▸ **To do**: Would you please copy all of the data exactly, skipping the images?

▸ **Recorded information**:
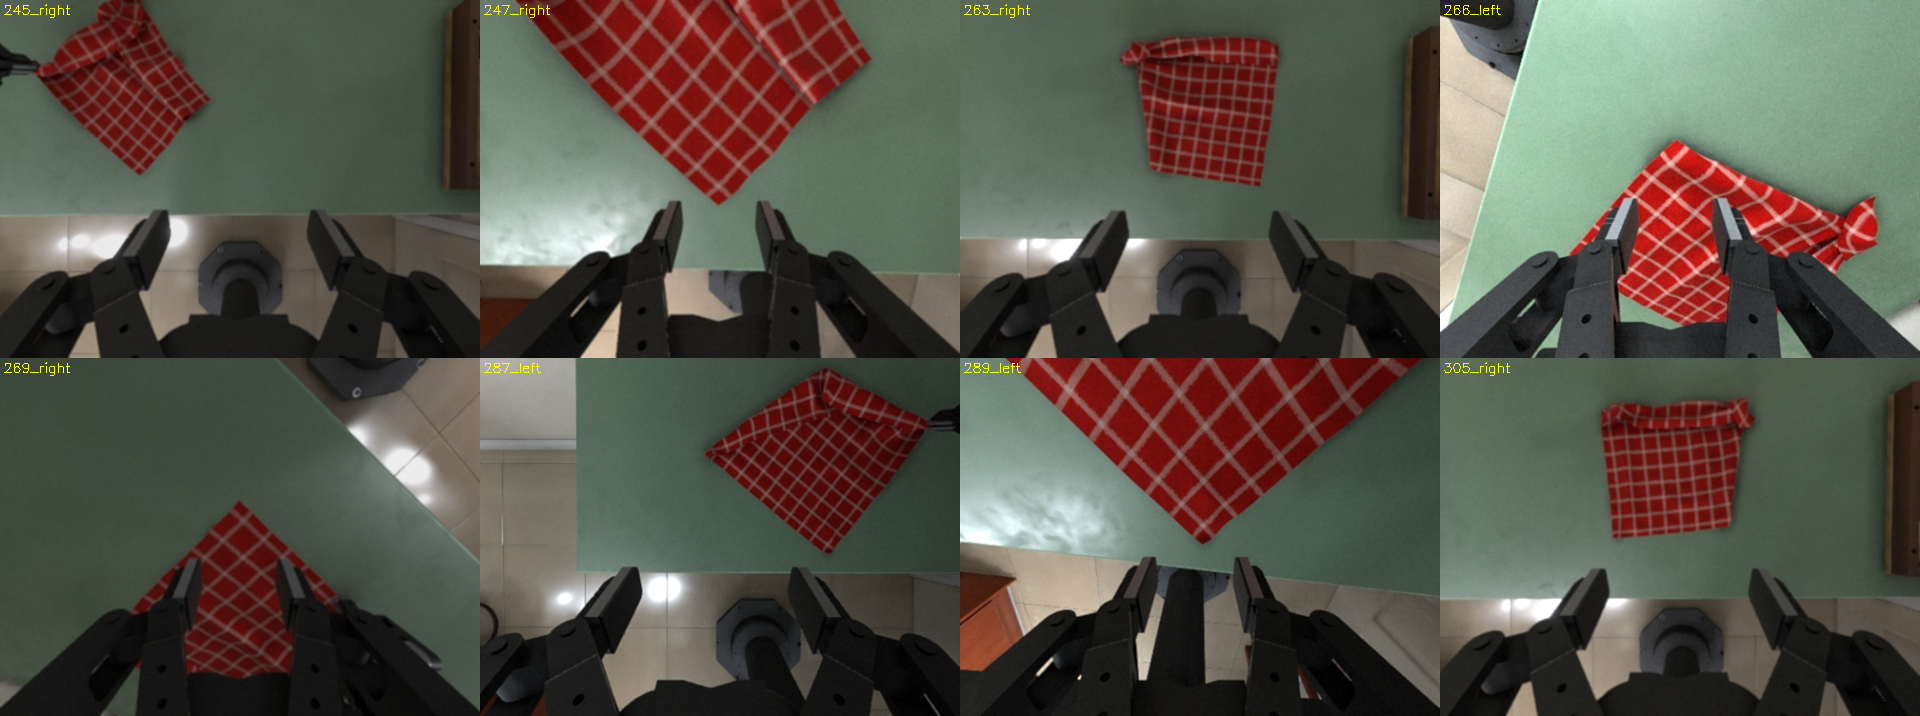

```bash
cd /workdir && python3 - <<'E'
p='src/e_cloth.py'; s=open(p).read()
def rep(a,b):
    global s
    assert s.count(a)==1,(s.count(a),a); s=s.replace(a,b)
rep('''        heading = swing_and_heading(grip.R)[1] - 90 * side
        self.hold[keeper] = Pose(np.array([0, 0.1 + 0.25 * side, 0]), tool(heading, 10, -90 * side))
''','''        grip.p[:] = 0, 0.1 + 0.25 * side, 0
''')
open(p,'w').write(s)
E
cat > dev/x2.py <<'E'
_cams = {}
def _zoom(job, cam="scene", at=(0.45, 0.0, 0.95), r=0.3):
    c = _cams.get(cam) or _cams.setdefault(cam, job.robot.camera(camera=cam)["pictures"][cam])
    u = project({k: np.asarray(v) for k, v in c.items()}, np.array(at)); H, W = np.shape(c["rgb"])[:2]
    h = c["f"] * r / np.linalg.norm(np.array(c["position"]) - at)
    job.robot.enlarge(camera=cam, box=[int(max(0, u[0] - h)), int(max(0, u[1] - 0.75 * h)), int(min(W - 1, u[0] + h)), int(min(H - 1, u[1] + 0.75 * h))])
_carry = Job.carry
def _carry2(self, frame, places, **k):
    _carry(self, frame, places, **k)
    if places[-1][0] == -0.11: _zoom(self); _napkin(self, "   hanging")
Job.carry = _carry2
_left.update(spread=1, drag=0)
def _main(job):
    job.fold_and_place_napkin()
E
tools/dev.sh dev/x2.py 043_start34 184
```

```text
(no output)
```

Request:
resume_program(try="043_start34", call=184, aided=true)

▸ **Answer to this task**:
```bash
cd /workdir && python3 - <<'E'
p='src/e_cloth.py'; s=open(p).read()
def rep(a,b):
    global s
    assert s.count(a)==1,(s.count(a),a); s=s.replace(a,b)
rep('''        heading = swing_and_heading(grip.R)[1] - 90 * side
        self.hold[keeper] = Pose(np.array([0, 0.1 + 0.25 * side, 0]), tool(heading, 10, -90 * side))
''','''        grip.p[:] = 0, 0.1 + 0.25 * side, 0
''')
open(p,'w').write(s)
E
cat > dev/x2.py <<'E'
_cams = {}
def _zoom(job, cam="scene", at=(0.45, 0.0, 0.95), r=0.3):
    c = _cams.get(cam) or _cams.setdefault(cam, job.robot.camera(camera=cam)["pictures"][cam])
    u = project({k: np.asarray(v) for k, v in c.items()}, np.array(at)); H, W = np.shape(c["rgb"])[:2]
    h = c["f"] * r / np.linalg.norm(np.array(c["position"]) - at)
    job.robot.enlarge(camera=cam, box=[int(max(0, u[0] - h)), int(max(0, u[1] - 0.75 * h)), int(min(W - 1, u[0] + h)), int(min(H - 1, u[1] + 0.75 * h))])
_carry = Job.carry
def _carry2(self, frame, places, **k):
    _carry(self, frame, places, **k)
    if places[-1][0] == -0.11: _zoom(self); _napkin(self, "   hanging")
Job.carry = _carry2
_left.update(spread=1, drag=0)
def _main(job):
    job.fold_and_place_napkin()
E
tools/dev.sh dev/x2.py 043_start34 184
```

```text
(no output)
```

Request:
resume_program(try="043_start34", call=184, aided=true)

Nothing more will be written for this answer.